Debido al avance de la pandemia del COVID-19, que abarca a la mayor parte de los países del mundo, se debaten las mejores políticas públicas de salud que permitan mitigar los estragos en la vida de millones de personas. Lo que parece distinguirlas es el tiempo en que se toman las medidas, que está en relación a la importancia que los gobiernos han dado a la pandemia. El problema es que tomar medidas a destiempo tiene costos de vidas humanas. Bajo esta idea se ha estado discutiendo sobre cómo el régimen político es fundamental para combatir el COVID-19. Un disparador de la discusión ha sido el artículo de Mario Vargas Llosa que enfiló las punterías a China. En su último artículo señalaba que “Nadie parece advertir que nada de esto podría estar ocurriendo en el mundo si China Popular fuera un país libre y democrático y no la dictadura que es”. La relación directa sería, entonces, que el régimen político no democrático impide afrontar adecuadamente una epidemia, pues carece de libertades. Algo de cierto hay en esta afirmación, pero parece que es insuficiente para explicar esta relación, pues, por otro lado, según se ha anunciado, en los próximos días, se levantará la cuarentena en Wuhan, ciudad china donde se inició el COVID-19, como una señal de la exitosa política de salud del Gobierno Chino, en contraste con lo ocurrido en Europa, cuna de la civilización occidental, donde la pandemia está cobrando más víctimas que en ninguna otra región del mundo.
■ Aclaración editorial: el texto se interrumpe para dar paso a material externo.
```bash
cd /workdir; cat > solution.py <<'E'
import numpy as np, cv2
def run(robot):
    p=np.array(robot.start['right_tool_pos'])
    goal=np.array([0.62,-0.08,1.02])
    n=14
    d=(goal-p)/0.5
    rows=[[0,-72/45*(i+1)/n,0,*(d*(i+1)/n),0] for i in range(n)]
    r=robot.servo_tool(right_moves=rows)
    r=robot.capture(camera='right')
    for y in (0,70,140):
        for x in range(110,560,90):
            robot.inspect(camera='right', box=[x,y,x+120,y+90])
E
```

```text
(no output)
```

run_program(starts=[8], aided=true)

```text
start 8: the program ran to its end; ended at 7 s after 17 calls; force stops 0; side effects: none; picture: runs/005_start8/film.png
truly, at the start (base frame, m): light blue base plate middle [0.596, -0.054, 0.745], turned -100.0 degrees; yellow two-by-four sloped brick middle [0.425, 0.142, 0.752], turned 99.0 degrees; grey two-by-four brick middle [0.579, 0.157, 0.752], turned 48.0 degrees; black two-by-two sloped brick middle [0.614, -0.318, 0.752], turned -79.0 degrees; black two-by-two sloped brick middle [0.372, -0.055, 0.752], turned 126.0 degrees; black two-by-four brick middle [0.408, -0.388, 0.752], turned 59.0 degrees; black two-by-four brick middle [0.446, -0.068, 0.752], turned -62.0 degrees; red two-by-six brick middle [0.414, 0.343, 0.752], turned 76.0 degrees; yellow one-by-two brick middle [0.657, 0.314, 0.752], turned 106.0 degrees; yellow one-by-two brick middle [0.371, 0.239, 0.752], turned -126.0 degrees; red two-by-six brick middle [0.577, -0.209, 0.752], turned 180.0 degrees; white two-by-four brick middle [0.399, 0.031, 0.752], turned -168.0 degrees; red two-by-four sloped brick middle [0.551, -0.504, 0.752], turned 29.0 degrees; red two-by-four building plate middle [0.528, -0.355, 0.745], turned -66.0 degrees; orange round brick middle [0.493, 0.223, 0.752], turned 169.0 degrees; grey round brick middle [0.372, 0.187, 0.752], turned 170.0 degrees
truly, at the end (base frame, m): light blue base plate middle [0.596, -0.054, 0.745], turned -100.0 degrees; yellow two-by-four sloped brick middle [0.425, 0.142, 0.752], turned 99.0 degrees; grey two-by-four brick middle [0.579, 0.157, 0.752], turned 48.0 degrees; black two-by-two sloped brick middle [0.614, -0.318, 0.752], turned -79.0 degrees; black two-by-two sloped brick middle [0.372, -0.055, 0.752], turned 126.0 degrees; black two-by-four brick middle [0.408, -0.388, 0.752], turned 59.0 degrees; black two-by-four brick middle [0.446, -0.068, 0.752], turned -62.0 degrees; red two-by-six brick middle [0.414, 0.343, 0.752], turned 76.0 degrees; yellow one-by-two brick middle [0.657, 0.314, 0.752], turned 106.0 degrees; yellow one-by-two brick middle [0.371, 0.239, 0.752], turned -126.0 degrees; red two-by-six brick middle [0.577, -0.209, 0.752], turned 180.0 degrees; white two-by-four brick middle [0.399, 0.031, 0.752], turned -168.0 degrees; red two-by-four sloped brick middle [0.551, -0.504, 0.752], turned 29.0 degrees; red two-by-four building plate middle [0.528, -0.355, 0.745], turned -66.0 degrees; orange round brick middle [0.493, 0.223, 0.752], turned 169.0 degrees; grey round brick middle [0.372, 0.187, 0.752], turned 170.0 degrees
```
En América ocurre algo parecido. En Estados Unidos, el presidente Donald Trump ha tenido una actuación peligrosamente deplorable en el año en que se juega la reelección: ha transitado desde una actitud negacionista y de burla en relación al coronavirus hasta una tardía y dubitativa preocupación, dirigida a responsabilizar a China. Se opuso a reconocer, hasta febrero, la gravedad de esta epidemia global extremadamente contagiosa. Ahora ha cambiado de giro y corre contra el tiempo, alardeando de su conocimiento (“Me gustan estas cosas, las entiendo. La gente se sorprende… Quizás tengo un talento natural”). Sin embargo, sigue con el discurso de la necesaria reactivación de la economía por encima de la salud pública estadounidense. “Todos los años perdemos gente por la gripe y no paramos el país por eso. Muere mucha más gente en accidentes de tráfico y no por eso les decimos a los fabricantes de carros que paren la producción”, afirma Trump.
Mientras, en el vecino México, las cosas no son distintas, así el color político presidencial sea otro. Andrés López Obrador solo se supera a sí mismo con cada desatino que está poniendo en peligro al país azteca. Al igual que su homólogo de Estados Unidos, menospreció la gravedad del COVID-19 y se resistió a tomar medidas inmediatas y severas ante el avance de la pandemia en el mundo y en la región. Hace pocos días, en sus redes, luego de su visita a Oaxaca, alentó a la gente a seguir “con nuestras vidas como de costumbre” y “no dejes de salir, todavía estamos en la fase uno… Si tiene los medios para hacerlo, continúe llevando a su familia a restaurantes. Eso es lo que fortalecerá la economía”. Asimismo, afirmó, en una conferencia de prensa, muy comentada, que él tenía fe en los amuletos que le regala la gente para combatir el coronavirus.
No muy distinto también es el caso del presidente brasileño, Jair Bolsonaro, que, siguiendo a Trump, instó a los brasileños a reanudar su vida normal para proteger la economía. “Nuestra vida debe continuar, se deben mantener los trabajos, se debe preservar el sustento de las familias”, sostuvo Bolsonaro y sentenció: “Debemos volver a la normalidad”.
Se trata de tres países con millones de habitantes que, sumados, superan al resto de América, con regímenes políticos democráticos y con libertades irrestrictas. Ojalá no ocurra, pero sus decisiones marcadas de populismo de izquierda y de derecha los colocan en un despeñadero con el costo de vidas que esperemos se pueda minimizar. Por eso, no todo es según el color del cristal de los regímenes políticos con que se mire (El Comercio, jueves 26 de marzo del 2020).